Poverty Amid Pandemic: The Moral Response to Covid 19

The Rev. Dr. William Barber of the Poor People’s Campaign

 

The video of this speech by Rev. Dr. Barber’s starts about 8 minutes into the video below, but the whole video is well worth watching.

We’re in a moment where hope for our many holy traditions will return to where they began in the first place. I know of Christianity and Islam and Judaism, that these holy traditions began in the midst of oppression. They began in the midst of times when there were bad, narcissistic leaders sitting on the throne who were implementing all kinds of unholy acts against humanity/ These holy traditions were called into being, I believe, by God, to give us moments to remind us of who we are and whose we are and what responsibility we have because of that.

This is not just about personal sanctification–that’s why we do these things in community—every one of the traditions, whether it’s the season of Ramadan or Christianity or Judaism–we do these things in community, and they help save us from idolatry, save us from participating in humankind’s inhumanity towards one another, they call us to another place.

In these White House briefings, we are seeing not just misinformation but public idolatry and political self-worship in the midst of holy seasons. But perhaps these holy seasons prevent us from being bewitched, if you will, and remind us that there is a power greater than the powers that we see on TV, and that power calls us to be about love and justice rather than truth, lies, and injustice.

[This is true of all of these traditions]: whether it’s Passover, which remind us of those poor Hebrew people who were under oppression and slavery, or whether it’s Ramadan, when through fasting we put ourselves in the position of those who don’t have and don’t eat, or whether it’s the holy season of Easter that reminds us that Jesus during Holy Week was very clear, that when he went into the Temple, he overturned the politics of greed. He healed everybody, gave them universal health care.  He was challenging the hypocracy of claiming to be religious on the one hand but engaged in policy injustice on the other. And in his almost last sermon he talked about how every nation, not just every individual but every nation, is going to be judged and it’s going to be by how you treat the least of these.

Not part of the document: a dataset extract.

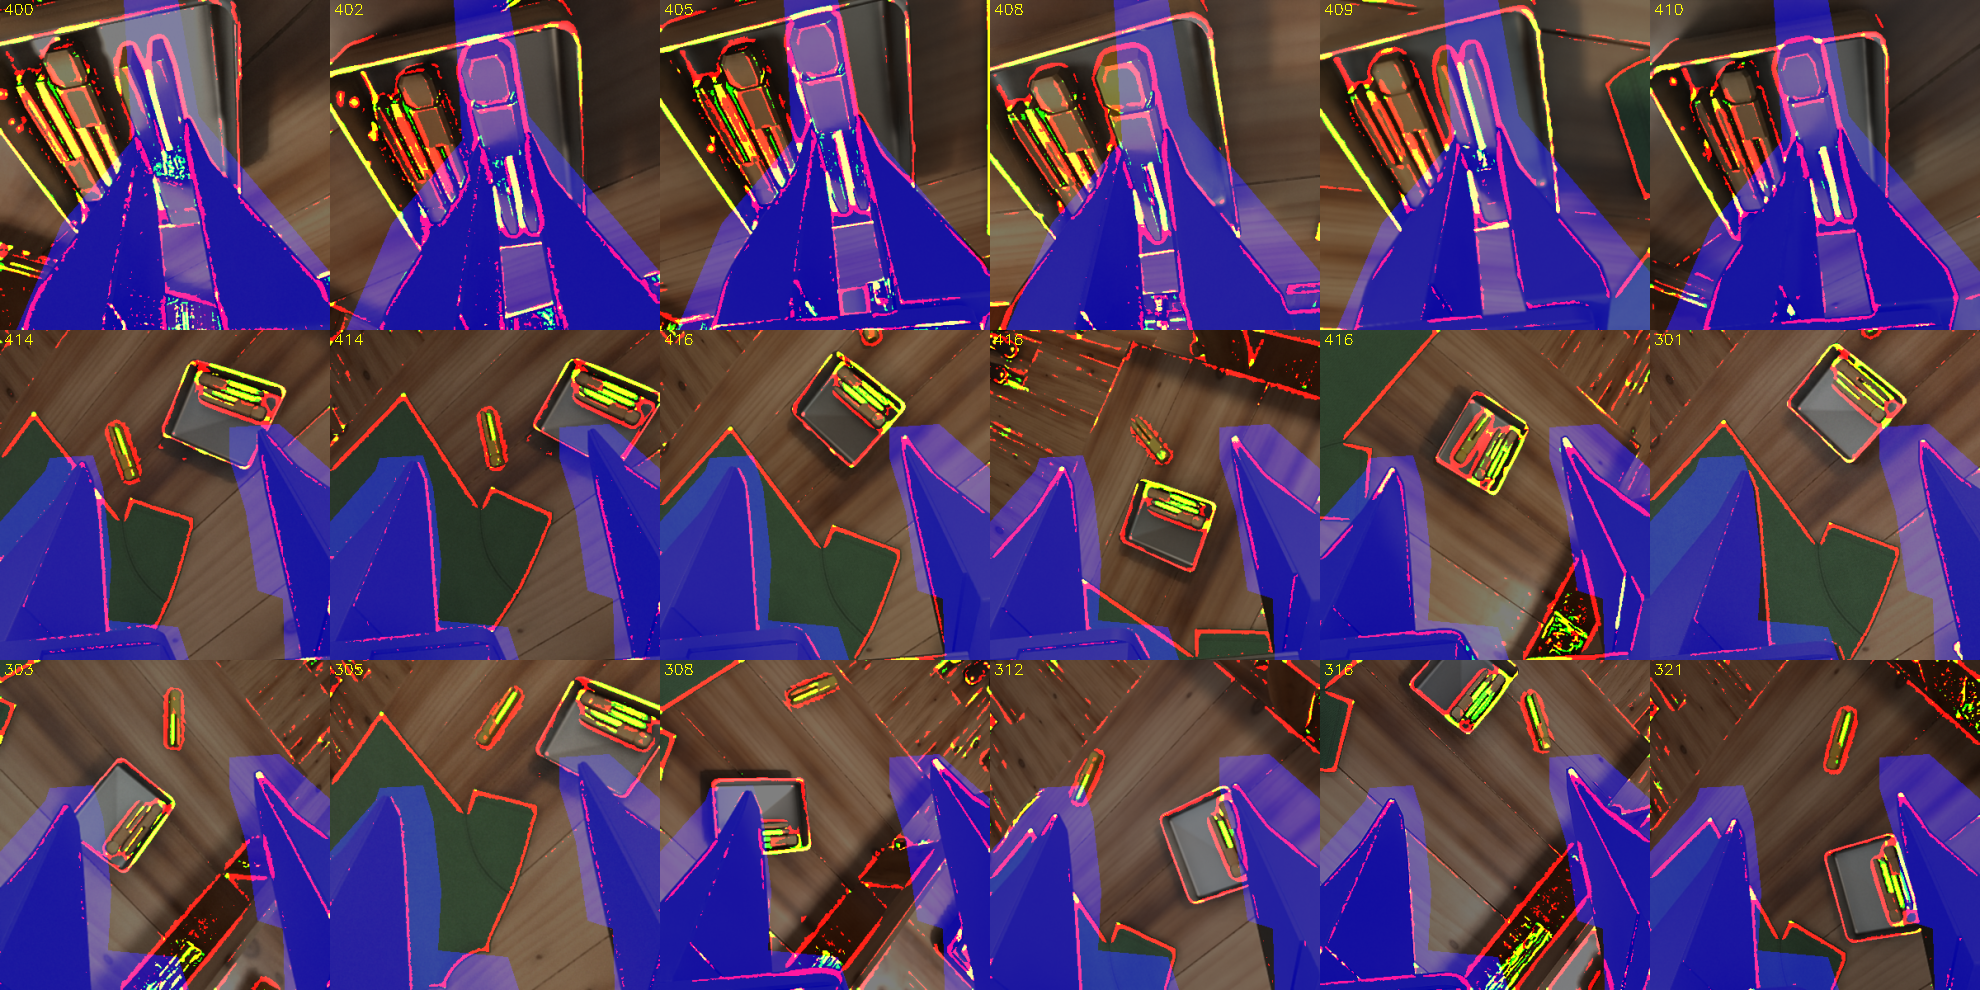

And even in the crucifixion, he wasn’t just crucified for personal salvation, but he was crucified as a revolutionary. He was crucified for loving,  crucified for telling the truth, crucified for caring for the prisoner, crucified for not bowing down to narcissism, But that crucifixion also brought other people alive and pointed to a resurrection, which promises us that even if we have to suffer for right, ultimately that suffering is worth it, so that even in the midst of it, we may be sanctified by the call to revolution. 

War and economic turndown, we still chose not to see, and we chose not to hear the cries of the poor.  But maybe in this moment, when all our lives are at stake to some degree, when one touch can infect a president or a prince or a pauper, a sanitation worker or a  secretary of state–it really doesn’t matter. Maybe in this moment we can hear, maybe in this moment we can see. 

And if everybody can’t see and hear. maybe those of us who have sometimes committed the sin of taking our faith inside our temples or inside our mosques or inside our congregations alone will be in halls of Congress again.

And we will decide because we are people sanctified by the holy traditions and the Holy God, we will raise holy ruckus until the poor and the least of these are cared for. Maybe this season we will see it is time to repent of any apathy we’ve had. Maybe it’s time to realize that there are things we must fight for–we can never settle for less.